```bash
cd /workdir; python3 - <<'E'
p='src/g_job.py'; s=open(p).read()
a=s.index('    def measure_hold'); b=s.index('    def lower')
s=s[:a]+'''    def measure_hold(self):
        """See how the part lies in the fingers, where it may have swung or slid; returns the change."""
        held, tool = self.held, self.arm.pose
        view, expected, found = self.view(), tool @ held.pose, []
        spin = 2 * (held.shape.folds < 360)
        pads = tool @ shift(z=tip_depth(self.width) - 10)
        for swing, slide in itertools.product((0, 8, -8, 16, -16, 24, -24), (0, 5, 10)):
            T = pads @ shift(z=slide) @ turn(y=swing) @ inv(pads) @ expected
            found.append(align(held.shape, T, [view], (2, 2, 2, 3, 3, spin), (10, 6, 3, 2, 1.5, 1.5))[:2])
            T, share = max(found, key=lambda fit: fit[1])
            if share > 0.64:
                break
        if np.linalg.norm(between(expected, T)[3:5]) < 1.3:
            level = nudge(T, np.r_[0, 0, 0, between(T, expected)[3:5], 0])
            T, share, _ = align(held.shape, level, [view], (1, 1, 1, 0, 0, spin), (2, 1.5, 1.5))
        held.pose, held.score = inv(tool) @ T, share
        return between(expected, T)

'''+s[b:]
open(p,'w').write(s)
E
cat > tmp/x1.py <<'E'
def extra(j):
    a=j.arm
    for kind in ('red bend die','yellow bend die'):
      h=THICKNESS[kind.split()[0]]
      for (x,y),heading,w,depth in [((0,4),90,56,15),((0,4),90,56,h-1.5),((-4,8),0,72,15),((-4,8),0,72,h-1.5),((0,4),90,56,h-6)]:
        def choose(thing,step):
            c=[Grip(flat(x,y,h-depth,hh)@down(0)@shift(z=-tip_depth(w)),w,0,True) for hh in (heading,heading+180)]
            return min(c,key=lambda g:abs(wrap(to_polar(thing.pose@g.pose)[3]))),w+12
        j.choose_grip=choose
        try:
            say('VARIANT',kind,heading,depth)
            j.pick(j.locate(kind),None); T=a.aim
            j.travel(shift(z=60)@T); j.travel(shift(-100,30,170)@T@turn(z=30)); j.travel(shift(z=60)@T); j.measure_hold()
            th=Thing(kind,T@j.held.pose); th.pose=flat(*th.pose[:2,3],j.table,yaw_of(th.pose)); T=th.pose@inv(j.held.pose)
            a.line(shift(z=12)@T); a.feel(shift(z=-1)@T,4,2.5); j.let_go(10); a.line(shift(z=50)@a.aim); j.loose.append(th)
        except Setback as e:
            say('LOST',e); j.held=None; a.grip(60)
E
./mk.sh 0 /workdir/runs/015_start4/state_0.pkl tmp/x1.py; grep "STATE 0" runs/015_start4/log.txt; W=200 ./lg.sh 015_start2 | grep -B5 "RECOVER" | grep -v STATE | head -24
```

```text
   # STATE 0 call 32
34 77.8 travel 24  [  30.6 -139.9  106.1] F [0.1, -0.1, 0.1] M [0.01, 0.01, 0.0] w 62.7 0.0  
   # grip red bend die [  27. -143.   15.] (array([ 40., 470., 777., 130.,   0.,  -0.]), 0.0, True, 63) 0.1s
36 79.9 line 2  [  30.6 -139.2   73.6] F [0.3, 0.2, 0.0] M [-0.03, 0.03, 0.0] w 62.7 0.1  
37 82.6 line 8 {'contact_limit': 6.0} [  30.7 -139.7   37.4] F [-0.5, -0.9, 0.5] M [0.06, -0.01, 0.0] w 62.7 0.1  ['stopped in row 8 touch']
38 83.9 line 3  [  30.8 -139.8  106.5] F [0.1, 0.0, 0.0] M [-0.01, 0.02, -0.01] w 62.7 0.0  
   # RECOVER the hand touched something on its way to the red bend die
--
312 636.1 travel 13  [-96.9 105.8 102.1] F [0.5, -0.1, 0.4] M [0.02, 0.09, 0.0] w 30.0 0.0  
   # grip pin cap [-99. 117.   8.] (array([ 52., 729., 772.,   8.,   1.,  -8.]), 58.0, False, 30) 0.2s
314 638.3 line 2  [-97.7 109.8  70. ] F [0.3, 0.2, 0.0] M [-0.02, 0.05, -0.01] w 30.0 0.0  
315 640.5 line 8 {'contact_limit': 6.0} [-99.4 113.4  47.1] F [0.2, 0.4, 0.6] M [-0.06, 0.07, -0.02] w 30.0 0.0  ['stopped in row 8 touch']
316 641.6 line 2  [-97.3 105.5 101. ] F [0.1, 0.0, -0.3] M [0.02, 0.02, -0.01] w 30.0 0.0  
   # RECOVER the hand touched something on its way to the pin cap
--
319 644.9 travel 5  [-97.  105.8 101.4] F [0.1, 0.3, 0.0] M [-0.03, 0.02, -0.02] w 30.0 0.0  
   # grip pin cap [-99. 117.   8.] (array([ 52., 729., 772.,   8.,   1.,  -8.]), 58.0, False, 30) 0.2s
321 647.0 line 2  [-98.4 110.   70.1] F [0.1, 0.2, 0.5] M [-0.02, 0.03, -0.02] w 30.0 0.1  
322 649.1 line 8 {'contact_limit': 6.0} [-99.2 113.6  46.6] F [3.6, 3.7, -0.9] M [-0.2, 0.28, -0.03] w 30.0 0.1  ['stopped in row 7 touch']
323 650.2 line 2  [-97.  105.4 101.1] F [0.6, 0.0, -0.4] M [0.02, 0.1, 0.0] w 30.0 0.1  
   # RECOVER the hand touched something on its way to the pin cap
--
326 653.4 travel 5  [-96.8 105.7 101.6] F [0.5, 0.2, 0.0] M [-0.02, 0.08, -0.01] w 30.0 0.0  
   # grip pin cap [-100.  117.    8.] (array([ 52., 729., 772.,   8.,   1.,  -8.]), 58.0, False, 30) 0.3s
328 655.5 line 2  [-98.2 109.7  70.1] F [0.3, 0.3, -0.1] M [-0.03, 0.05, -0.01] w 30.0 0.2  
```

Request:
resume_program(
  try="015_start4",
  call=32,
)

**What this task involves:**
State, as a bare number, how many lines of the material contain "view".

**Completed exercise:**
3